I doubt that. Sullivan preferred gloves and knew the difference between London ring rules and Marquess of Queensberry rules.
Sullivan might actually have made a really good amateur heavyweight! He excelled at bringing a fight to a conclusion, in four to six rounds.
Maybe so, but Sullivan a bit like Patterson Pollack says? Did he have a pee-a boo guard and among the fastest hands ever? I can't see this at all. No, he had a low guard, and whatever foot speed he had left didn't show vs. Corbett in rounds 1-4. Sullivan wasn't classically skilled and said so at the time when Jeffries was champion.
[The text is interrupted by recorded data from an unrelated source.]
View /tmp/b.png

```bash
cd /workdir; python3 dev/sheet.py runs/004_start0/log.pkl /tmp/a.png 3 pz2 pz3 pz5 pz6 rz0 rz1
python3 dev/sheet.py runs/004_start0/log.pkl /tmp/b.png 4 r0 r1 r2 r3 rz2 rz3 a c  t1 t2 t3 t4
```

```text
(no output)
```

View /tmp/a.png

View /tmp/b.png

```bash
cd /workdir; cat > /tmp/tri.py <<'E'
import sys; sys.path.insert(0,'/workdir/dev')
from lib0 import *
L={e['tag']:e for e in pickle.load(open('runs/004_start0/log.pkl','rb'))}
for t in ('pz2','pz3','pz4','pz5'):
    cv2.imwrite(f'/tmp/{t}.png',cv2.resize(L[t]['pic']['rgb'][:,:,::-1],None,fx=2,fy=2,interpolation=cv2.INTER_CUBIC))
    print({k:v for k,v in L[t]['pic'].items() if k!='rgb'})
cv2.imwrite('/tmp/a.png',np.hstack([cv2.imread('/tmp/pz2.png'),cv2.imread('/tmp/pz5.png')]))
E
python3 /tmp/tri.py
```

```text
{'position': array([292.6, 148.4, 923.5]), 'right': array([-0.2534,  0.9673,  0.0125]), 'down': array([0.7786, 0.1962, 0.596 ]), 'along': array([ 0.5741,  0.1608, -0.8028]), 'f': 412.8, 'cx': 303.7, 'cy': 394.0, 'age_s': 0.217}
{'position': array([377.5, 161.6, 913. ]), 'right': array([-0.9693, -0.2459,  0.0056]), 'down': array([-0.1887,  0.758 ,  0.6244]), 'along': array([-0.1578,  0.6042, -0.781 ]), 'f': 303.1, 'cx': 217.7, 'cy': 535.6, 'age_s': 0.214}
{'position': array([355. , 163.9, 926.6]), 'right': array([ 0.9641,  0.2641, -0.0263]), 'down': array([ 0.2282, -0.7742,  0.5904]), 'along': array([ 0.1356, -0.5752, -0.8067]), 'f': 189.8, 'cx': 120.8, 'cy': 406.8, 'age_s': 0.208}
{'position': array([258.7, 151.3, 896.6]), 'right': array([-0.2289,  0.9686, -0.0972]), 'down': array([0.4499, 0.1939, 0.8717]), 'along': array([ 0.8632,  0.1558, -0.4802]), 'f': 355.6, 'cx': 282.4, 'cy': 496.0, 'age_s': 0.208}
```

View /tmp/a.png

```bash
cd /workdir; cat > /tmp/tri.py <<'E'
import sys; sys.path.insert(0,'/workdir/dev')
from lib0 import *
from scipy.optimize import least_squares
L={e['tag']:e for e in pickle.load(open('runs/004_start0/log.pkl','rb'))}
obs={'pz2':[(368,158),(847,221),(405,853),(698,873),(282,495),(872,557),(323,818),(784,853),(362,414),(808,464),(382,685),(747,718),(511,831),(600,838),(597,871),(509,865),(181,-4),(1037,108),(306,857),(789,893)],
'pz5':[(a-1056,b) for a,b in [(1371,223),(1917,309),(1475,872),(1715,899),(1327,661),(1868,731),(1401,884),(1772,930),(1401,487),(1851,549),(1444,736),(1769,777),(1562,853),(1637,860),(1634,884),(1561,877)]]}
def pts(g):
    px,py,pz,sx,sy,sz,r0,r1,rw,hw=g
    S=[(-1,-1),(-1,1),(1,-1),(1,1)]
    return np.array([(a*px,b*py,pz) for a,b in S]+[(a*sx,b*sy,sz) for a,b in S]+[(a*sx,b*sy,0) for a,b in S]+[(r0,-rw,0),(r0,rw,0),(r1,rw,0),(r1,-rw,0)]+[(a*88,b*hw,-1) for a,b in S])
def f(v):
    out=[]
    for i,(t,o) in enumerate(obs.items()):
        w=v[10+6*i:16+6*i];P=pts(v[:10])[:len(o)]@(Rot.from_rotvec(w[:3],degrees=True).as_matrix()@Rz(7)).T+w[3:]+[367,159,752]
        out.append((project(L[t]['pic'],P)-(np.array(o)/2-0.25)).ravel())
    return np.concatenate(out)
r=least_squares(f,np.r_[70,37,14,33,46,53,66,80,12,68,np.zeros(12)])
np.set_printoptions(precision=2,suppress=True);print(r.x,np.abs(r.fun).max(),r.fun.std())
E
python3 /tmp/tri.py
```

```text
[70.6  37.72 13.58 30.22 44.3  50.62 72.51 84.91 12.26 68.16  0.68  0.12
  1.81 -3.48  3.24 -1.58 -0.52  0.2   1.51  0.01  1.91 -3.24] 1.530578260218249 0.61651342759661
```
Really no point in matching Sullivan vs anyone post jack johnson era. The rules and training methods were so different you may as well call it another sport. He could have been a beast in a modern setting with his insane stamina, brute strength, and work rate with the old school gentleman stance, he could have been made a complete fool by a B level amateur boxer or somewhere between the two extremes. We'll never know. The lack of footage leaves too much to the imagination. It's like speculating who'd win between a sabretooth cat and a lion.
A better analogy would be matching a Dimetrodon with a lion! We can at least constrain fairly accurately, what a sabretooth cat was capable of, and what its behavior was likely to be!
Sullivan fought from a low crouch, and seems to have use a peek a boo guard. This is going off verbal descriptions of course. I can't say how fast his hands were, but they were obviously fast, because his hand speed was always gushed about. Foot speed is the first thing to leaver a fighter! He did not say that exactly. He said that there weren't as many good boxers around in his day, which is not remotely the same thing. He often criticized the techniques of later fighters, and stood hard against the idea of anybody after him being an innovator.
There are very few photos where he is actually fighting, and in the few that we have, he is either standing over a fallen opponent, or standing back ready to engage them. I do not think that the photographic evidence contradicts the many eyewitness descriptions.
I do. I'm looking at 15 Sullivan's photo's right now, in and out of the ring posing and they all show his hands down low. The Kilrain fight photos show Sullivan with his hands down, close to the range where he can be hit. In all of his fighting poses, his hands are low too. I think Pollack, though knowledgeable, is a bit of a fanboy when it comes to Sullivan, and might be using one instance of when his hands were actually up near his chin overblowing it. 1 or 2 photos, not conclusive enough. 10 or more are pretty hard to argue against.